On November 14, 1957, Barbara's estate in Apalachin was used again to hold a large meeting—over 100 mafiosi from the United States, Italy and Cuba. Cuba was one of the Apalachin topics of discussion, particularly the gambling and narcotics smuggling interests of La Cosa Nostra on the island. The international narcotics trade was also an important topic on the Apalachin agenda. The New York garment industry interests and rackets, such as loansharking to the business owners and control of garment center trucking, were other important topics on the Apalachin agenda.

A local state trooper named Edgar D. Croswell had been aware that Carmine Galante had been stopped by state troopers following a visit to Barbara's estate the previous year. A check of Galante by the troopers found that he was driving without a license and that he had an extensive criminal record in New York City. In the time preceding the November 1957 meeting, trooper Croswell had Barbara's house under occasional surveillance. He had become aware that Barbara's son was reserving rooms in local hotels along with the delivery of a large quantity of meat from a local butcher to the Barbara home. That made Croswell suspicious, and he therefore decided to keep an eye on Barbara's house. When the state police found many luxury cars parked at Barbara's home they began taking down license plate numbers. Having found that many of these cars were registered to known criminals, state police reinforcements came to the scene and began to set up a roadblock.

Having barely started their meeting, Bartolo Guccia, a Castellammare del Golfo native and Barbara employee, spotted a police roadblock while leaving Barbara's estate. Guccia later said he was returning to the Barbara home to check on a fish order. Some attendees attempted to drive away but were stopped by the roadblock. Others trudged through the fields and woods ruining their expensive suits before they were caught. Many Mafiosi escaped through the woods surrounding the Barbara estate.

Up to 50 men escaped, but over 60 were apprehended, including Commission members Genovese, Carlo Gambino, Joseph Profaci and Joseph Bonanno. Virtually all of them claimed they had heard Joseph Barbara was feeling ill and that they had visited him to wish him well.

====Aftermath of Apalachin====
Barbara was investigated by law enforcement and indicted for not testifying to a grand jury about what transpired at his home on November 14, 1957. In 1959, he was also charged with income tax evasion and submitting fraudulent corporation tax forms. On April 27, 1959, Barbara pled innocent to income tax charges before the Federal District Court in Syracuse, New York.

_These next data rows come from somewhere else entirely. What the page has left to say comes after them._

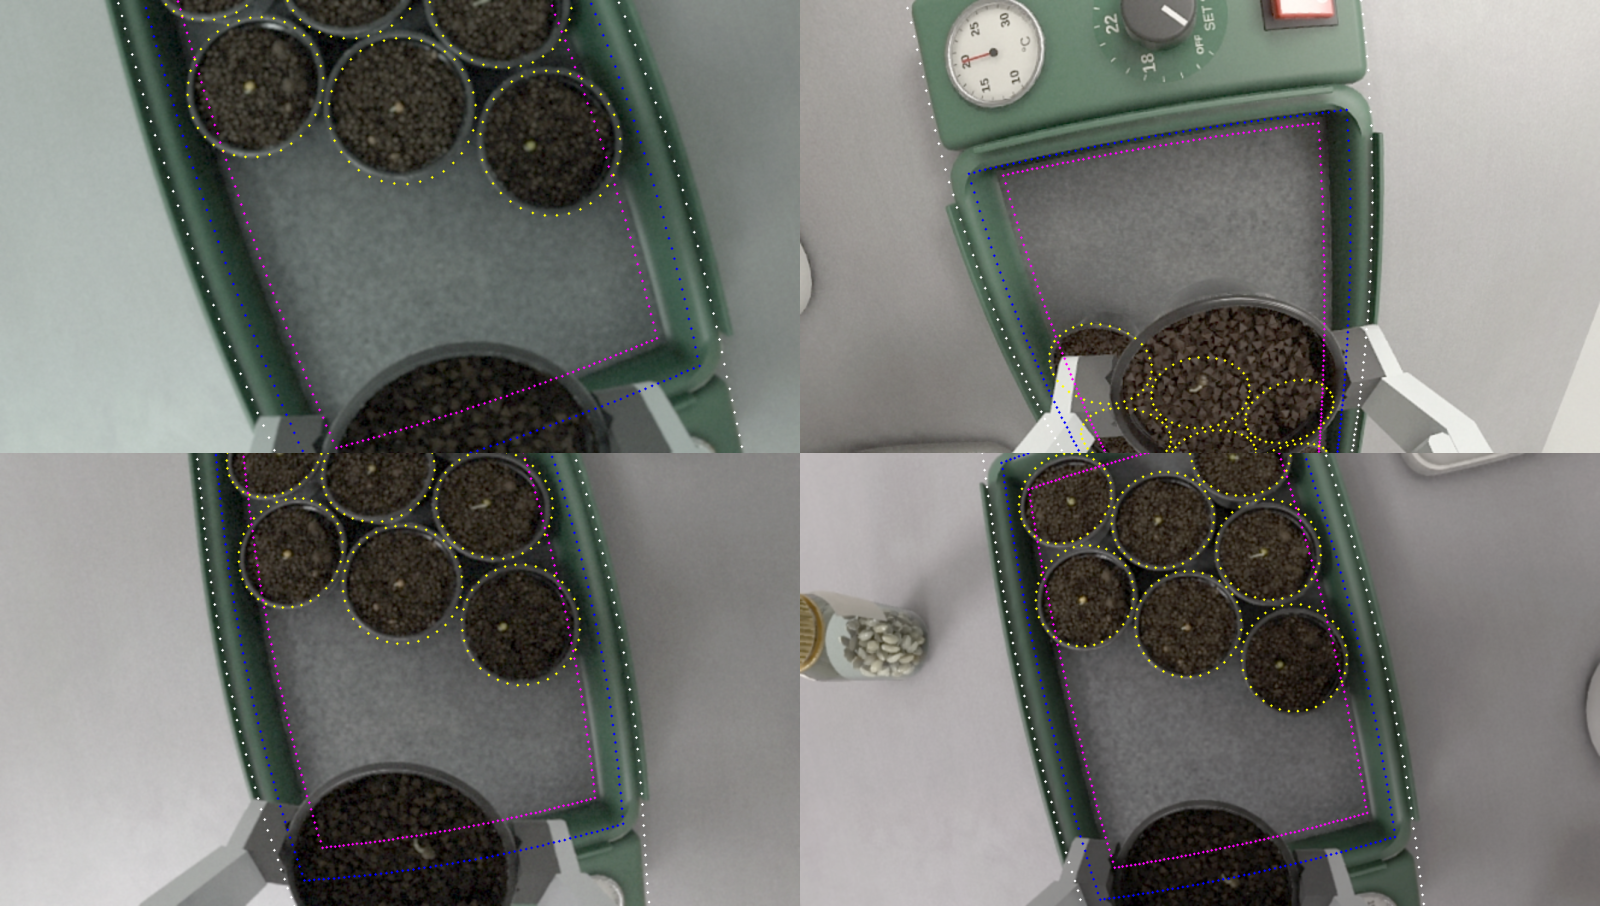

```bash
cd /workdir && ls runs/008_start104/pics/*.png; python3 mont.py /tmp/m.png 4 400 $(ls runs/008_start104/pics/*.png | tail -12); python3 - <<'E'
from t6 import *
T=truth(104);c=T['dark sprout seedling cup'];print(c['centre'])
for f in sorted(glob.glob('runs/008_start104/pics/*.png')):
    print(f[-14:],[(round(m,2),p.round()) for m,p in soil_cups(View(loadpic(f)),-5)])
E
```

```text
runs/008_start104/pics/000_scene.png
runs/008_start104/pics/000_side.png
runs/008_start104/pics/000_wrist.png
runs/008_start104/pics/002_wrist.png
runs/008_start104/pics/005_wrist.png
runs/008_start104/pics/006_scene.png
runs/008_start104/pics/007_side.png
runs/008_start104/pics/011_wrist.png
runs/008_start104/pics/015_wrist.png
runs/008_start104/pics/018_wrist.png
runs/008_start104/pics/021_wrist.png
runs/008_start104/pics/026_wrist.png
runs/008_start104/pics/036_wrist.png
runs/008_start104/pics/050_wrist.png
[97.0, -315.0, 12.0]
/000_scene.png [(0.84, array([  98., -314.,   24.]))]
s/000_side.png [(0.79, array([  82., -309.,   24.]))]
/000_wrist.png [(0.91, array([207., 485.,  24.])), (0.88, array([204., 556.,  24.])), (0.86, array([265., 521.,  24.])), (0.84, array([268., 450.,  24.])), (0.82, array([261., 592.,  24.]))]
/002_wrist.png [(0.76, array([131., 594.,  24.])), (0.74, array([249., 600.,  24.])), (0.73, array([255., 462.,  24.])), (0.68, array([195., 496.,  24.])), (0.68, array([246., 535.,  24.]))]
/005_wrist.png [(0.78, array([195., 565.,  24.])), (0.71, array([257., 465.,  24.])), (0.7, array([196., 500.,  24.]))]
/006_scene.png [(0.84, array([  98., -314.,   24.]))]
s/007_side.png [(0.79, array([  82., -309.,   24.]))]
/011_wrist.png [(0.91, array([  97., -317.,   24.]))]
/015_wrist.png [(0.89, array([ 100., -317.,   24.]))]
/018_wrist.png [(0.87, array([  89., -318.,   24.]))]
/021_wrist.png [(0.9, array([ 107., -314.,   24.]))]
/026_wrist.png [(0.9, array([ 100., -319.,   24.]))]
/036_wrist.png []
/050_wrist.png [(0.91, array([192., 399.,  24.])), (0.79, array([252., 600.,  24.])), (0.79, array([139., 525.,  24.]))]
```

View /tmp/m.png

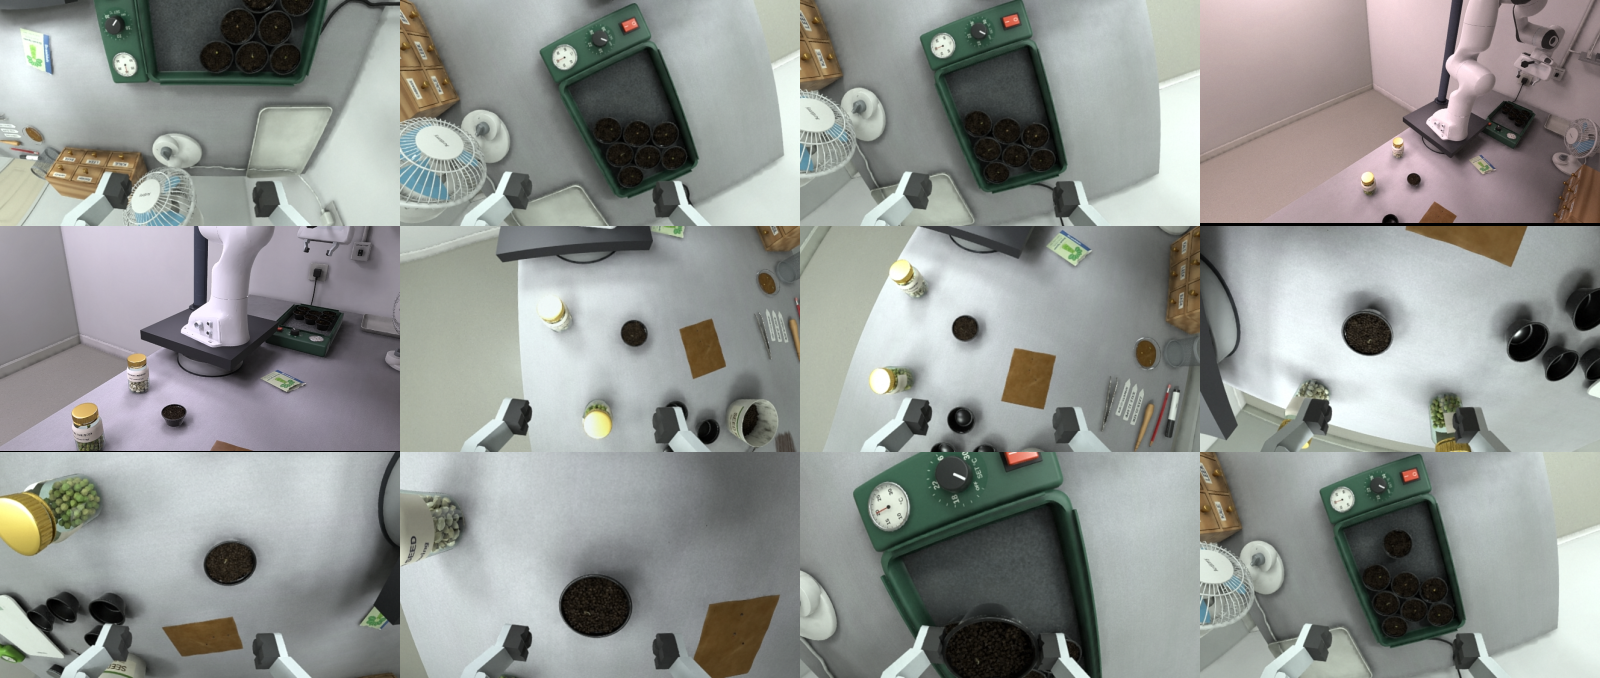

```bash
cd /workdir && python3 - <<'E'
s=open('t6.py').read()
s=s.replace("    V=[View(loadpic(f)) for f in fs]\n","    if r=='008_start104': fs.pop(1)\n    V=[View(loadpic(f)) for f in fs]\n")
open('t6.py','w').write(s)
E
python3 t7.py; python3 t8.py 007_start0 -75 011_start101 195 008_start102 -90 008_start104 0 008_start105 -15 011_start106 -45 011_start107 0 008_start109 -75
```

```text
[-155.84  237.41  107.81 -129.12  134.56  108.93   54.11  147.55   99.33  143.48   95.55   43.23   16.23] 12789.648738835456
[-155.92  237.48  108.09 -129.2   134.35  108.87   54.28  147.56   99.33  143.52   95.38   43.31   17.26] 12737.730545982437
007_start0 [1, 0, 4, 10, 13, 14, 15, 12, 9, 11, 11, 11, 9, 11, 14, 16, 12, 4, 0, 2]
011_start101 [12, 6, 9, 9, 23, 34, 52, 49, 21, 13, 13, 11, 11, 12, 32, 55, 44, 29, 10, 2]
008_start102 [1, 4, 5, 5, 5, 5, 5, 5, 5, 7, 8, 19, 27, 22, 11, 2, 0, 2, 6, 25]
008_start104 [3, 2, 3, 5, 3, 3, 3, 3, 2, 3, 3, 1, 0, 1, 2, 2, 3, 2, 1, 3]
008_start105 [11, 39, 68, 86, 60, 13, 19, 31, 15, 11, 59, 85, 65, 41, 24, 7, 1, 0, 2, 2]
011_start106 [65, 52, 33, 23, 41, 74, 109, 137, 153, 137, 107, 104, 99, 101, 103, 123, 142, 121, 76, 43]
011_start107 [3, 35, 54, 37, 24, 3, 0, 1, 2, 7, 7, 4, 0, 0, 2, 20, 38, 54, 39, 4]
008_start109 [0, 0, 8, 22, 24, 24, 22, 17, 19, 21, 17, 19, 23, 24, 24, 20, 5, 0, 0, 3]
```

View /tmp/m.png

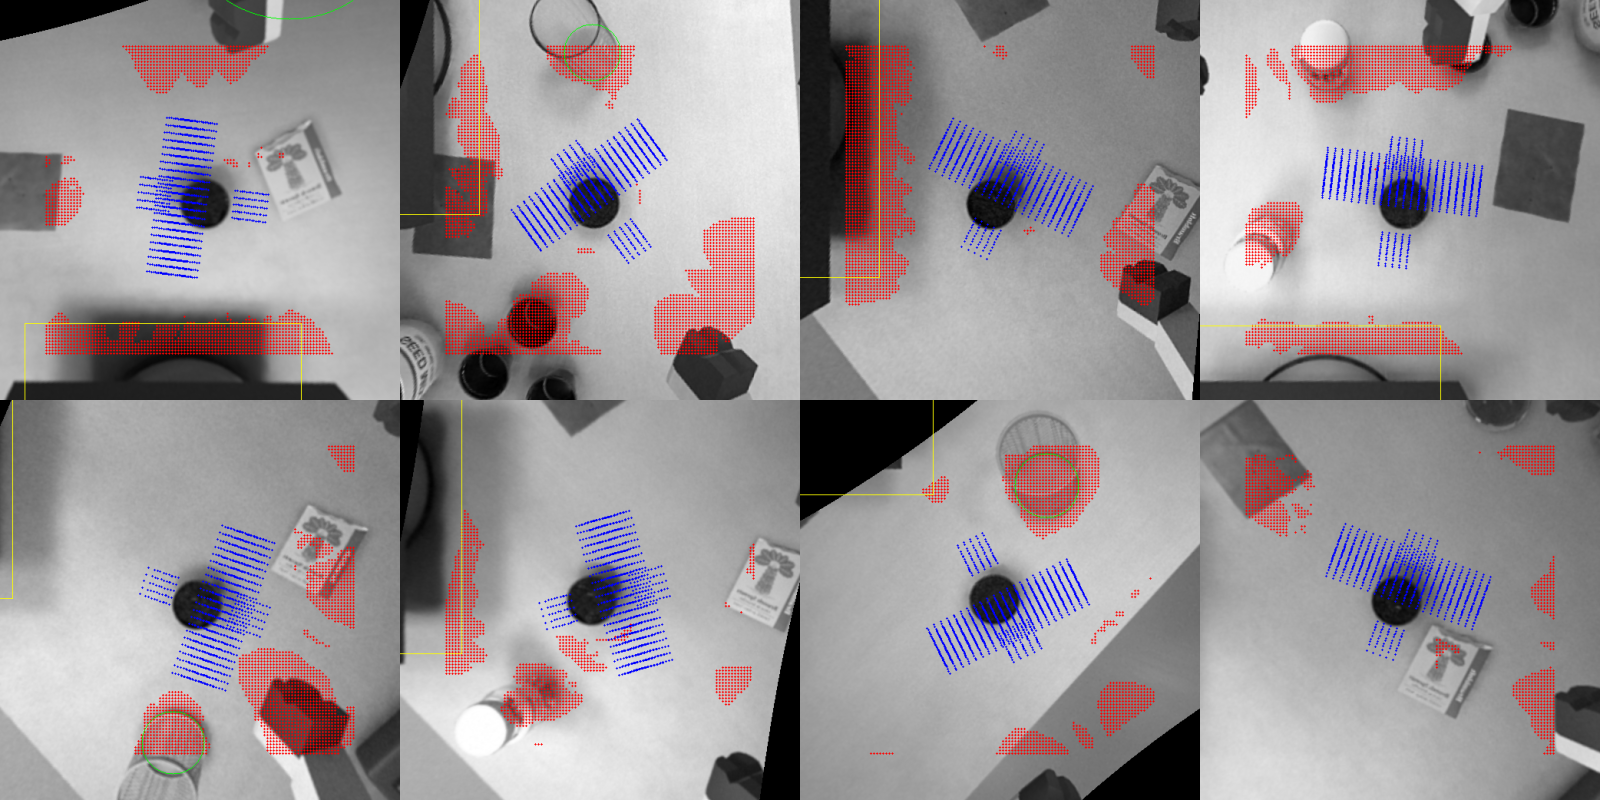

Barbara's business interests declined, as he lost his lucrative bottling contract with Canada Dry. Barbara's health continued to deteriorate, suffering a heart attack on May 27, 1959, and another on June 17, 1959, at Wilson Memorial Hospital in Johnson City, New York, killing him. Following his death, Barbara's Apalachin estate was sold for $130,000, and, for a time, was used for sightseeing tours. Barbara is buried at Calvary Cemetery in Johnson City, New York.

The Apalachin meeting put the media spotlight directly on the secretive Cosa Nostra, triggering both state and federal hearings. As a result, Federal Bureau of Investigation (FBI) director J. Edgar Hoover could no longer deny the existence of the Cosa Nostra in the United States.